When we elect by reality show, this dream will finally be realized.
When we elect by reality show, President Situation will have to deal with the middle east situation and the domestic spending situation, while finding out first hand that the president situation isn't as nice a situation to be in as President Situation thought at first.
And then of course there's Secretary of State Snooki...
But Romney's hair is one thing about him that's tolerable.
He's got to be a werewolf.
I'd like to meet his tailor.
The people deserve leadership that will commit ritual suicide when they fuck things up as badly as things are right now.

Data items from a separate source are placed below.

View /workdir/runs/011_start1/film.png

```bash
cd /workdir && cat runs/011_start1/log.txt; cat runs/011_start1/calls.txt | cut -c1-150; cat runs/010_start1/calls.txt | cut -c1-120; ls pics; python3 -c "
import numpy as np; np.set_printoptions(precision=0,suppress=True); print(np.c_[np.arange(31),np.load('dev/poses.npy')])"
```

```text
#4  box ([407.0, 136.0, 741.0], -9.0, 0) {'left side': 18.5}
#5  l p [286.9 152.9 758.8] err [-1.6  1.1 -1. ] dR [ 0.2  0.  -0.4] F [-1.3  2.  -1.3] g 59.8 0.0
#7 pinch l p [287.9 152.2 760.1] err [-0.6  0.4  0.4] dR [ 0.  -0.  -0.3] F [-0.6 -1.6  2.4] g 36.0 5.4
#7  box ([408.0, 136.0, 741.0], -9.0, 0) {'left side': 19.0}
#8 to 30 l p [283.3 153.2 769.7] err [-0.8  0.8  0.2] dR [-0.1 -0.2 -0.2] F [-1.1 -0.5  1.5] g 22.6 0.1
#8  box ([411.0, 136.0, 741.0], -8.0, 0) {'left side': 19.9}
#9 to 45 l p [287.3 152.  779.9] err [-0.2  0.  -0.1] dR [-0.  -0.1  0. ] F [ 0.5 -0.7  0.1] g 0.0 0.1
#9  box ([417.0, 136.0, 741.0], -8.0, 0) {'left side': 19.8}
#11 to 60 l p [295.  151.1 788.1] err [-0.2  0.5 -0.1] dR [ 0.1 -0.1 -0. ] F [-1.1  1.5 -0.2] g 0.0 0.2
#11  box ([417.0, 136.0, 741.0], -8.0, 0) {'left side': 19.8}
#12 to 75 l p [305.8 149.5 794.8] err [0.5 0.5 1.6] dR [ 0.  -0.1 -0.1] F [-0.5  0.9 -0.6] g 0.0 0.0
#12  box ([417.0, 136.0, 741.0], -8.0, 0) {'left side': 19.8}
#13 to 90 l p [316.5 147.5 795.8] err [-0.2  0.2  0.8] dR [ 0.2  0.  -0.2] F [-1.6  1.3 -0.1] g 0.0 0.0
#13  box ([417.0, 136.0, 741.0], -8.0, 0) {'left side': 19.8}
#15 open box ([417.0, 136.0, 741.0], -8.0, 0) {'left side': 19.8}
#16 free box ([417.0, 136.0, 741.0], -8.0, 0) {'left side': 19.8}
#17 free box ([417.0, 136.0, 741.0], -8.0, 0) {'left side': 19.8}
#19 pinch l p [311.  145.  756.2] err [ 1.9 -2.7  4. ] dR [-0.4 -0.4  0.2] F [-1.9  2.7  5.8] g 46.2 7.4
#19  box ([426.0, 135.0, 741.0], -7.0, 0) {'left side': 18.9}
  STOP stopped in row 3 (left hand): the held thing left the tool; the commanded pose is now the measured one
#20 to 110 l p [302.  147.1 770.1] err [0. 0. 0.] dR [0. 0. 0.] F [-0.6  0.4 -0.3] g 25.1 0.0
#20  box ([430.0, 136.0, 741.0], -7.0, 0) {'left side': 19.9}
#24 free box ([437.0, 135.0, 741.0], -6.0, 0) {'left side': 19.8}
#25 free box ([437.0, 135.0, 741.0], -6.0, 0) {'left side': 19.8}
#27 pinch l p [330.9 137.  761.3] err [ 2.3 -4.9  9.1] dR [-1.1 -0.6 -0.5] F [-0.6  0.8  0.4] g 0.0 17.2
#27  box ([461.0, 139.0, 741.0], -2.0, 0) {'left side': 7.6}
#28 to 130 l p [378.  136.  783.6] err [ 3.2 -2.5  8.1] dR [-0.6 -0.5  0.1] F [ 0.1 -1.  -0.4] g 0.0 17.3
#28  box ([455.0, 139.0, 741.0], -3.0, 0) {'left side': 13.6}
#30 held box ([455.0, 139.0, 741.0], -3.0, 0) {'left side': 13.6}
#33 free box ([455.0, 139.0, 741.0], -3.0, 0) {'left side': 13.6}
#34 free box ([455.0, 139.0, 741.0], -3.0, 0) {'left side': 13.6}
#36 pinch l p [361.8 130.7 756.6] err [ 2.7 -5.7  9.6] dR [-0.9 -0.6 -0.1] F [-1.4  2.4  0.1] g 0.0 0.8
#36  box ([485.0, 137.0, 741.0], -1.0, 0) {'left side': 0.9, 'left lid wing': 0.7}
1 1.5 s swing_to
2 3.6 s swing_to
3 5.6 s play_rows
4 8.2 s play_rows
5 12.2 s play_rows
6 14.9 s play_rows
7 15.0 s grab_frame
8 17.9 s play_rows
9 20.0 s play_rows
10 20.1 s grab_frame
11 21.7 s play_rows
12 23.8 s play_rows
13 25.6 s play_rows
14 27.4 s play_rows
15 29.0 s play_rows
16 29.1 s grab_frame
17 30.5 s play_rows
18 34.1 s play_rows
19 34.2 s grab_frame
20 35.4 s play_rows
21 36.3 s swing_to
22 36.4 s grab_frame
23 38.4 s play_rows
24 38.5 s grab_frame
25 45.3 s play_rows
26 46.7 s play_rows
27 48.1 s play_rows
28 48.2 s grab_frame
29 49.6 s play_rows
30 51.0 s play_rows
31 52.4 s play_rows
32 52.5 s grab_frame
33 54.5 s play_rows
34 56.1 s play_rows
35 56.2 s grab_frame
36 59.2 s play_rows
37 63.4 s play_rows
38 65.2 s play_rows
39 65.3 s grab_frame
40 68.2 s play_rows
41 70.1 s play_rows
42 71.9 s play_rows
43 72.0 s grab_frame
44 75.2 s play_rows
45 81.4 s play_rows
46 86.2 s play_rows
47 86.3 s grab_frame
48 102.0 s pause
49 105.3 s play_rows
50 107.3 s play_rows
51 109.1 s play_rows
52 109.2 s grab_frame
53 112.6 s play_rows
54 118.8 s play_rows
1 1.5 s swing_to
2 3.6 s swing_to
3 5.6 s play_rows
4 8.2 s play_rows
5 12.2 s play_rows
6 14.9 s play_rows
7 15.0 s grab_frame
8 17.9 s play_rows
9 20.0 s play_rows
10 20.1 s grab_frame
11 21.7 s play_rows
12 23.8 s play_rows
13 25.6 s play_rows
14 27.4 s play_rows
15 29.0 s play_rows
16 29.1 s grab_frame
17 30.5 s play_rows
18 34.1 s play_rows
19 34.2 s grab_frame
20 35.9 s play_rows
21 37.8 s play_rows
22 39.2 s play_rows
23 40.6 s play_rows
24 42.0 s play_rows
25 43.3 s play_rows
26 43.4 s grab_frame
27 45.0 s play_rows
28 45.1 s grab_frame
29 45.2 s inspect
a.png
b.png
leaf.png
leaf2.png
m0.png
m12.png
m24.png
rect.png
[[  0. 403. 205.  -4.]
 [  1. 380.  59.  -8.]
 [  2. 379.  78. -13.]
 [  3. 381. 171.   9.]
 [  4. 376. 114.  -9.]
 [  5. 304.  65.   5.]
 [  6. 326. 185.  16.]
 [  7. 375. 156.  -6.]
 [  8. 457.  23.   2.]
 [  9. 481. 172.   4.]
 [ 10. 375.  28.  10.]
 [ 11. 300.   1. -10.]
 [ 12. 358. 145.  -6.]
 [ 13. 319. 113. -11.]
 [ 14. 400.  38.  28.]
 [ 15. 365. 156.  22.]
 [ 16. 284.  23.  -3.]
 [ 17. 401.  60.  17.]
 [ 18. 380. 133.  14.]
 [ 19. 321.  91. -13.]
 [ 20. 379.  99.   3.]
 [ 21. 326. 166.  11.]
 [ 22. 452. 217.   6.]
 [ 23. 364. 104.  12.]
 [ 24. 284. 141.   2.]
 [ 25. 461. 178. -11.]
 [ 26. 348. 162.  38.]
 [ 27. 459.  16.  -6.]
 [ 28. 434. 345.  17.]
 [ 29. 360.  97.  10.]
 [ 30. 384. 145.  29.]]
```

I bet that was in an earlier draft of the Constitution.
I bet Newt would set his hair on fire to win the nomination.
I know he'd happily set someone else's hair on fire.
I saw Man...or Astroman? at the Metro in Chicago around '97 or '98 and at one point the lead guitarist ran around the stage wearing a helmet that was on fire. It was one of the best shows I've ever seen. Shouldn't the leader of the Western World at least be able to live up to the standards of an indie space/surf rock band?
after watching politicians make a shambles of things, what harm could come of giving a businessguy a shot.
Earth, Ross Perot, 1992.
Just curious, but do you live in an alternate reality where Ross Perot won the 1992 election?
No. but "after watching politicians make a shambles of things, what harm could come of giving a businessguy a shot" is pretty much the argument that a lot of Ross Perot fans were using back then. The "Earth, Ross Perot, 1992" line was a paraphraseing of a line from Star Trek 6.
I'd have thought people on a libertarian website would get that reference.
But to answer your question, yes, a butthurt Romulan traveled back in time and changed the past. I invented a device that allows me to communicate across alternate realities, but only through H&R's blog.
SHUT UP!!!
How is Romney not a politician? Just because he's lost so many of the elections he's run in?
Romney's not a politician and Newt's a Washington outsider.
I'd have to say Romney is the most politician-y politician there is. His business experience is nice, but I'm not sure it matters that much when, as a candidate, he's vagueness incarnated.
If there's a list of things to admire about Rick Santorum, it's
1) He does answer the question that's asked.
...that is all.
If he won't set his hair on fire, then what will he do?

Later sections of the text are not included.